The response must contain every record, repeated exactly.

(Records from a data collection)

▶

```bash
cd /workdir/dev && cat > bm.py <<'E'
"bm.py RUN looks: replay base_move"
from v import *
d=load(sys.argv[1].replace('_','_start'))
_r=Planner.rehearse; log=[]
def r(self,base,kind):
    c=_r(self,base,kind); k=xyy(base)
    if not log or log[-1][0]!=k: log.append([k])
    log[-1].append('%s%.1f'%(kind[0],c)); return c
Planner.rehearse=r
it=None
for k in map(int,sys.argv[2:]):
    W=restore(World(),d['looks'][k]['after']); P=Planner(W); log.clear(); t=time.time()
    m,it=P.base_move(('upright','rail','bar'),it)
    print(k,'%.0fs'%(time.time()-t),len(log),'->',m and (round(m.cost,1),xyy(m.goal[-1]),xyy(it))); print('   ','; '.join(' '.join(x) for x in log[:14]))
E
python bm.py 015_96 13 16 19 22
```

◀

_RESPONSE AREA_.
```bash
cd /workdir/dev && cat > bm.py <<'E'
"bm.py RUN looks: replay base_move"
from v import *
d=load(sys.argv[1].replace('_','_start'))
_r=Planner.rehearse; log=[]
def r(self,base,kind):
    c=_r(self,base,kind); k=xyy(base)
    if not log or log[-1][0]!=k: log.append([k])
    log[-1].append('%s%.1f'%(kind[0],c)); return c
Planner.rehearse=r
it=None
for k in map(int,sys.argv[2:]):
    W=restore(World(),d['looks'][k]['after']); P=Planner(W); log.clear(); t=time.time()
    m,it=P.base_move(('upright','rail','bar'),it)
    print(k,'%.0fs'%(time.time()-t),len(log),'->',m and (round(m.cost,1),xyy(m.goal[-1]),xyy(it))); print('   ','; '.join(' '.join(x) for x in log[:14]))
E
python bm.py 015_96 13 16 19 22
```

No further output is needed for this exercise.